Seguro que has escuchado un montón de veces que, para mejorar tus relaciones, tienes que afrontar conversaciones difíciles. Y creo firmemente que es así. Es más, creo que nuestros niveles de felicidad son directamente proporcionales a las conversaciones incómodas que tengamos narices de afrontar. O lo que es lo mismo, a cuánta verdad seamos capaces de escuchar sobre nosotros mismos sin salir corriendo o atacar al mensajero.

Abrir la puerta a conocerse mejor y aprender

Sí, ya sé que lo que diga el de delante sobre nosotros no tiene por qué ser una verdad absoluta, y que lo que Juan dice de Pedro dice más de Juan que de Pedro, pero no hablo del mensaje en sí. 

Hablo de la voluntad de escuchar activamente cuando nos dan un input sobre nosotros que no siempre es agradable de escuchar. Analizar si allí nos ponemos en modo negación o ataque revela lo poco dispuestos que estamos a conocernos y aprender sobre nosotros mismos.

Cuantas más ganas de mejorar tengamos, más herramientas adquiriremos y, por tanto, más capaces seremos de resolver los conflictos cotidianos. 

La verdad incómoda no siempre sale a la primera

Pero llegados a este punto déjame contarte algo que creo que nadie nos dice y es que las conversaciones difíciles tienen que tenerse más de una vez, porque son complicadas y casi nunca acabamos expresando y recibiendo lo que realmente era necesario decir y oír.

¿Y eso por qué sucede? Porque no tenemos las cosas claras. Por eso nos cuesta expresarlas y darles dirección. La mayoría de personas creen que tienen un problema que no tienen y desconocen lo que realmente les causa esa incomodidad que sienten. Me explico.

El otro día estaba sentada como de costumbre con mi ordenador en una tetería del barrio de Gracia, en Barcelona, y a mi lado se sentaron dos chicas veinteañeras  a tomar un té. El lugar es pequeñito, así que las mesas quedan cerca y pude escuchar con todo lujo de detalle la conversación que tuvieron. Una de ellas explicaba que había tenido un problema con la reserva de un cliente en el hotel en el que hacía poco que trabajaba. Por lo visto se había encarado con él y, además, estaba muy dolida, porque ninguna de sus compañeras había acudido a defenderla. Como consecuencia de ese incidente, la acababan de echar.

Ella creía que el despido se debía a la mala suerte de dar con un cliente poco tolerante, a la falta de solidaridad de sus compañeras o a su error con la reserva propio de una principiante.

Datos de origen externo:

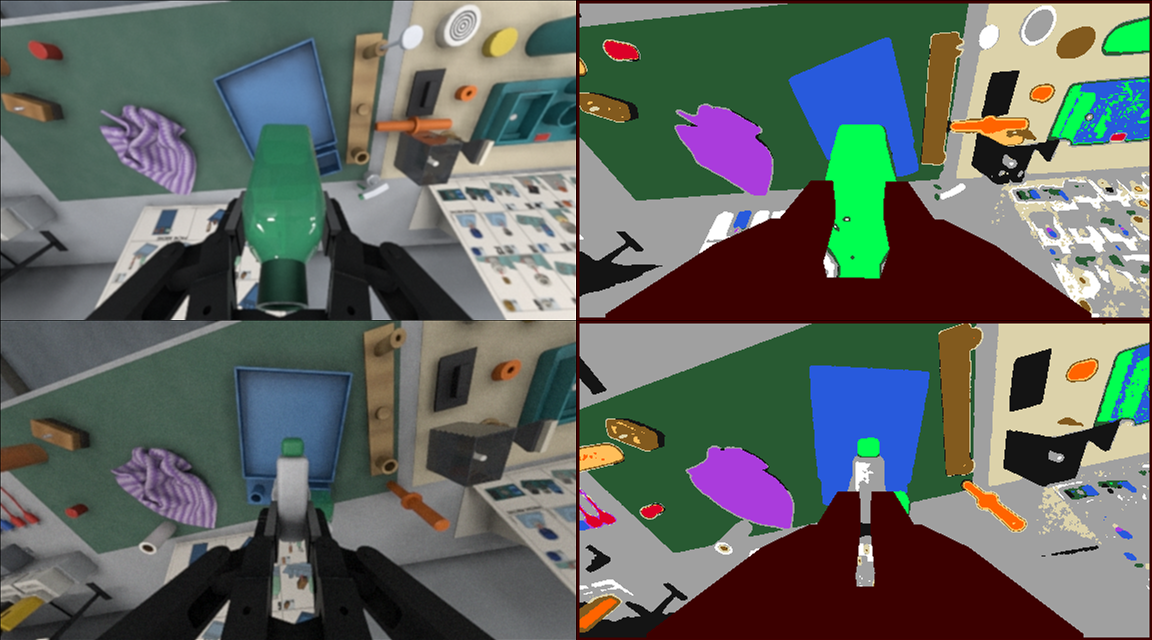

Nada más lejos de la realidad.  El motivo real de ese despido, a juzgar por lo que contaba, era la falta de madurez emocional. No asumía ningún tipo de responsabilidad ni mostraba el más mínimo ápice de capacidad de resolución en esa situación. La echaron porque dejó de ser confiable para sus jefes. Perdió los papeles y con eso se expulsó a sí misma. 

la autorregulación es una competencia emocional clave

El ámbito profesional es en el que más tenemos que autorregular nuestras emociones. Y por regular no me refiero a reprimir o eliminar, me refiero a saberlas dominar, detectar con sutileza hasta dónde es adecuado mostrar y hasta dónde no.

El mayor riesgo de contratar a alguien no es la falta de competencias profesionales, sino la falta de competencias emocionales.

Cada uno está con sus propias guerras y conflictos internos y, por tanto, lo que más valoramos en los demás es que no añadan más madera al fuego. Si quieres que te vaya bien, demuestra que no eres alguien que puede explotar en cualquier momento, sino alguien que sabe gestionarse ante cualquier situación. Esto triplicará tu valor, no solo en cualquier trabajo, sino en cualquier relación.